The Trade Desk posted a strong Q2 by almost any measure: revenue up 19% to $694 million, adjusted EBITDA at a healthy 39% margin, and Q3 guidance that more or less aligns with Street expectations. On top of that, the company announced a new CFO and deepened its board’s AI bench.
But the stock still cratered, down more than 26%, as the Wall Street overlords decided none of that was enough.
Solid Numbers, Cloudy Reaction
On the surface, there was very little in The Trade Desk’s report to justify a near-$16 billion hit to its market cap:
- Revenue: $694 million (up 19% YoY), beating expectations by ~1.2%
- Adjusted EBITDA: $271 million, with a 39% margin
- Adjusted EPS: $0.41, right in line with analyst estimates
- Q3 Guidance: Revenue of at least $717 million and adjusted EBITDA of ~$277 million
The company also maintained a solid operating margin (16.8%) and showed strong customer acquisition efficiency, with CAC payback at just 4.7 months. And while free cash flow margin dipped to 16.8% — down from 37.3% in Q1 — this wasn’t flagged as a major concern on the call.
Exec Moves and AI Focus
The company announced that Alex Kayyal will take over as CFO on August 21, replacing Laura Schenkein, who will stay on the board as a non-executive director. Kayyal brings deep VC experience from Lightspeed and Salesforce Ventures.

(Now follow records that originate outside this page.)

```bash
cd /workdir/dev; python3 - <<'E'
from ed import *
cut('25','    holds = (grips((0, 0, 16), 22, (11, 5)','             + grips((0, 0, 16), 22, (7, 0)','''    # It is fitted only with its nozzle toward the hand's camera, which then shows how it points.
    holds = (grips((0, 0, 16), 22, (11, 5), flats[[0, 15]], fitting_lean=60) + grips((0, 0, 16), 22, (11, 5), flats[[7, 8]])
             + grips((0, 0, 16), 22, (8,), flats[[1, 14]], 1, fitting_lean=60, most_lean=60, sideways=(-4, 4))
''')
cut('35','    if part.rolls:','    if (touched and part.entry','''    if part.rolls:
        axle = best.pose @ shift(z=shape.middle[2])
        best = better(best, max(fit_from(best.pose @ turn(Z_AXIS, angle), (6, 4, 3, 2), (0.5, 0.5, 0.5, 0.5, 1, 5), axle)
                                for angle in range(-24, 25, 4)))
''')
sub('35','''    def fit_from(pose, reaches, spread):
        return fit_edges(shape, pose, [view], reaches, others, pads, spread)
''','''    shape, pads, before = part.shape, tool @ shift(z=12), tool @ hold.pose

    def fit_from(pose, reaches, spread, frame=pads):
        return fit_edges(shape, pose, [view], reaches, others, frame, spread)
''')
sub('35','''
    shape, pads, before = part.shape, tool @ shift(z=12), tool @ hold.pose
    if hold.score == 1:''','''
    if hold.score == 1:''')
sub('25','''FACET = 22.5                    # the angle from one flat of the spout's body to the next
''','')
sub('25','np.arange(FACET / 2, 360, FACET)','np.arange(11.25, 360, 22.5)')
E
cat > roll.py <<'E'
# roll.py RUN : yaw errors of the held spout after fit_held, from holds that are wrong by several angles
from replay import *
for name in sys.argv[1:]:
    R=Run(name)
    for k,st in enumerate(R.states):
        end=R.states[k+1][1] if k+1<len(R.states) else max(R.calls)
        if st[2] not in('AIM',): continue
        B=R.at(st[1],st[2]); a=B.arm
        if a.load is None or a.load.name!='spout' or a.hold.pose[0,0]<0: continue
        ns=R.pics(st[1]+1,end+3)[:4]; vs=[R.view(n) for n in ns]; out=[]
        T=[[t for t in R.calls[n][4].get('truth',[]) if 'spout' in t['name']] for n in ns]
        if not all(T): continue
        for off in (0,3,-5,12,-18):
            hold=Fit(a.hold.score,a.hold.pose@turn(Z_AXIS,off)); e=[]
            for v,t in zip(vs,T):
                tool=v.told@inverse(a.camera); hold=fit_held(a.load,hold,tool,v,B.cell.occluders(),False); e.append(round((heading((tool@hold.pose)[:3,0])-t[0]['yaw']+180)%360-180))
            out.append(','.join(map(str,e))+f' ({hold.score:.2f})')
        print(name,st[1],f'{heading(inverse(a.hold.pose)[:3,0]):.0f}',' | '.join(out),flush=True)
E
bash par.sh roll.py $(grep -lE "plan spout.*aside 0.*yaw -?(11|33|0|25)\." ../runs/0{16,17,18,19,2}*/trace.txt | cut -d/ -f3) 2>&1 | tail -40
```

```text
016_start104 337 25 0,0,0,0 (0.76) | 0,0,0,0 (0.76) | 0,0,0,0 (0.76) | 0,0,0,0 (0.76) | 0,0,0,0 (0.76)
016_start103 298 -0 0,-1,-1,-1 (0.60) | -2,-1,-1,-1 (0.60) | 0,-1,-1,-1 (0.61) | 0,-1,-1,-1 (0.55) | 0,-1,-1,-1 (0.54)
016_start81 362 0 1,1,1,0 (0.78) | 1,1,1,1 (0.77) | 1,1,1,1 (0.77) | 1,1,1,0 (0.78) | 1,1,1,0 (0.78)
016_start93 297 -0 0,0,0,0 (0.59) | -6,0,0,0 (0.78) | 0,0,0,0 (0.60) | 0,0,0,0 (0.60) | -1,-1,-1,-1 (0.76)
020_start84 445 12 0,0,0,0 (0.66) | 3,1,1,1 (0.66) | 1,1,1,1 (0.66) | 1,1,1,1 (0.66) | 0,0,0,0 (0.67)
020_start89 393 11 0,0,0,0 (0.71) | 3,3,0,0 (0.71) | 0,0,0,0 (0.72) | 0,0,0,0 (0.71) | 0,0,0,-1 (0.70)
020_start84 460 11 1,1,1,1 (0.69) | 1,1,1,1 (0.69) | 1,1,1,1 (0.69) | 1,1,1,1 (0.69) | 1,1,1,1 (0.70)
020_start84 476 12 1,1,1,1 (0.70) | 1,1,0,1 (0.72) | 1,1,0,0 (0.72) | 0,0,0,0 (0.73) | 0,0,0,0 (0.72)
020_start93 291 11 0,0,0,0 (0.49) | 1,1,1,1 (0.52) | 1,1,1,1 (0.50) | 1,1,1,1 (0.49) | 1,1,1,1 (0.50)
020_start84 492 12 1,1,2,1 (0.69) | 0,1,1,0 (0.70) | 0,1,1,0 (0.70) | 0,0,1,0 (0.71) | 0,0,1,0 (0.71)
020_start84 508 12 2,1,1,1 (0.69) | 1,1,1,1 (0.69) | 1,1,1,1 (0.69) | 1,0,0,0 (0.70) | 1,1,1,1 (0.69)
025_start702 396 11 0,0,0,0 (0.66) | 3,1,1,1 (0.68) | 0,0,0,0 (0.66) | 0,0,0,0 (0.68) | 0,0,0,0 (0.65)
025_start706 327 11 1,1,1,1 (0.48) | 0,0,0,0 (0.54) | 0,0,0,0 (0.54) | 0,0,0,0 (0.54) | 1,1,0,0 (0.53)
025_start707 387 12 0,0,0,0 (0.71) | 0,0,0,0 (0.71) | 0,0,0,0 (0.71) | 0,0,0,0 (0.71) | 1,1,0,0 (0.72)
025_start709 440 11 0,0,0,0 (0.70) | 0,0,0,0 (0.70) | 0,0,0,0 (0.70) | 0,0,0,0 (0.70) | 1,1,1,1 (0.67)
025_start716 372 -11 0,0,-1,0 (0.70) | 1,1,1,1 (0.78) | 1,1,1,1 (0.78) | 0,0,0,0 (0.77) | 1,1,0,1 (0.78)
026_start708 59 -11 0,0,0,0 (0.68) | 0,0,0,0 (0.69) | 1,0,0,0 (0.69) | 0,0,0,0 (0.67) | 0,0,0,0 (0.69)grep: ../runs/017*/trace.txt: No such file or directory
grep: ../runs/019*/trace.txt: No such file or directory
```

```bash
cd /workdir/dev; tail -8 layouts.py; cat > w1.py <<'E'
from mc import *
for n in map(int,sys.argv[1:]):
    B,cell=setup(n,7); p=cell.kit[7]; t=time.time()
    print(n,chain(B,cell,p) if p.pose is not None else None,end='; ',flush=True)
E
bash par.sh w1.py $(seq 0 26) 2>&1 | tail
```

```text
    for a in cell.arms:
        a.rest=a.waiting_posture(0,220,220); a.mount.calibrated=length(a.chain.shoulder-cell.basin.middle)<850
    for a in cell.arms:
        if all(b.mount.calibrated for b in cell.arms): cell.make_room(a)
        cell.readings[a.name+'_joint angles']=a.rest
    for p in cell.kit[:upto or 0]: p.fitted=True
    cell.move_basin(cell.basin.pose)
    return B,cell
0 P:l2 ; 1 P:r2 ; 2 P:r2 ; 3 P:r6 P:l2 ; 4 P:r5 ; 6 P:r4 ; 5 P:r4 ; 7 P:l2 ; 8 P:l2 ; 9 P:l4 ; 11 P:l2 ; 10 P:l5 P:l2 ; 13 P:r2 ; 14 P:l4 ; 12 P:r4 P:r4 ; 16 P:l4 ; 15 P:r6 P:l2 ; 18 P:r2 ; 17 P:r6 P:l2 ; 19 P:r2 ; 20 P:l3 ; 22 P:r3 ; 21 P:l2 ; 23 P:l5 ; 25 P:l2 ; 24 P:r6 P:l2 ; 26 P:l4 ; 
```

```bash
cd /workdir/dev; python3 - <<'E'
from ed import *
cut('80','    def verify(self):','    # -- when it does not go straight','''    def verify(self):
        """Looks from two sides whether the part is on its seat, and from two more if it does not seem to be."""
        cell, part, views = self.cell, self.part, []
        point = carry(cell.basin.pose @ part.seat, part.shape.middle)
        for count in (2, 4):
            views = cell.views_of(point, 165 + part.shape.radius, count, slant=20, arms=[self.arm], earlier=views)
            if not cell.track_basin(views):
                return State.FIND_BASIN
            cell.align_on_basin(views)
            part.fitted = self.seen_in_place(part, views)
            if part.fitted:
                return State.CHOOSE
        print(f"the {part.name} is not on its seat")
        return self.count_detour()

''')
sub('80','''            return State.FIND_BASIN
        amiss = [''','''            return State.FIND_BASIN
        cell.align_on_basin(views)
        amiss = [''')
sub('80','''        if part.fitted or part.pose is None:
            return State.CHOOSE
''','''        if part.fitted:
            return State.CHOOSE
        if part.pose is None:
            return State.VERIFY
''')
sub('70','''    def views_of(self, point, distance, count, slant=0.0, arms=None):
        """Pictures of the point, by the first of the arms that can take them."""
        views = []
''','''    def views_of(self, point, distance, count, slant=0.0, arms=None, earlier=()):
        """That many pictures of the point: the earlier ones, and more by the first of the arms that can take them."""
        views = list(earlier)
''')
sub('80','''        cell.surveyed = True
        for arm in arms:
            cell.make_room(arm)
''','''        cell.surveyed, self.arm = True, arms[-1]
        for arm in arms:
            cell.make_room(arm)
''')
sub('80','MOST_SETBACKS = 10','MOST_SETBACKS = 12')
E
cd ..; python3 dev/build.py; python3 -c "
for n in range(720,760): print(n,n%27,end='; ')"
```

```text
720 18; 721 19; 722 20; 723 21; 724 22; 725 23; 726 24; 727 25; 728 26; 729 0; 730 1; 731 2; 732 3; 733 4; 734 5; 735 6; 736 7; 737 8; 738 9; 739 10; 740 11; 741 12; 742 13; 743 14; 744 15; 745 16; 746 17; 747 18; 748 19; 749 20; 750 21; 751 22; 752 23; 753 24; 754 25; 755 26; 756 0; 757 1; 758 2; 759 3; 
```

At the same time, Omar Tawakol, best known for founding BlueKai and Rembrand, joined the board, giving the company an AI-heavy perspective as it continues expanding Kokai and investing in AI-powered creative tooling.
In Q2, The Trade Desk struck AI-related partnerships with Rembrand, Nova, Bunny Studio, and Spaceback, as well as deepening its ecosystem integrations with Visa (Australia/NZ), Instacart, and EDO (CTV measurement).
Rebuilding Trust Post Q4
The company is still in reputational repair mode after its Q4 stumble earlier this year. That’s when Kokai hadn’t ramped as quickly as hoped, and investors punished the stock. This quarter’s update tried to right the ship — Green claimed “three-quarters of all client spend” now flows through Kokai, with improved outcomes thanks to AI-driven optimization.
He also pointed to record joint business plans (JBPs) being signed with agencies and brands — more than 100 already in the pipeline.
Still, there’s a market narrative problem here: fundamentals were solid, guidance wasn’t bad, and yet the reaction was brutal. The leadership shuffle, even if well-planned, may have amplified that anxiety.
OpenPath, Ventura, and the Road Ahead
Green tried to clarify that OpenPath isn’t a supply-side land grab, calling it “a canary in the coalmine” and a “stalking horse” meant to push supply-chain transparency and efficiency.
There was also a brief mention of Ventura, the company’s Android-based CTV OS, a product many in the ad tech world are watching closely. But after Sonos reportedly pulled out earlier this year, Ventura’s rollout timeline is still unclear, and the update provided little new information.
The Take
This was a strong quarter by nearly every metric that matters in ad tech. But this is a company that’s still digging itself out of a Q4 credibility hole, and for now, the market isn’t ready to reward solid execution without overperformance.
How long that continues may depend less on the next quarter’s numbers and more on how quickly Kokai, OpenPath, and Ventura start proving their strategic value in the wild.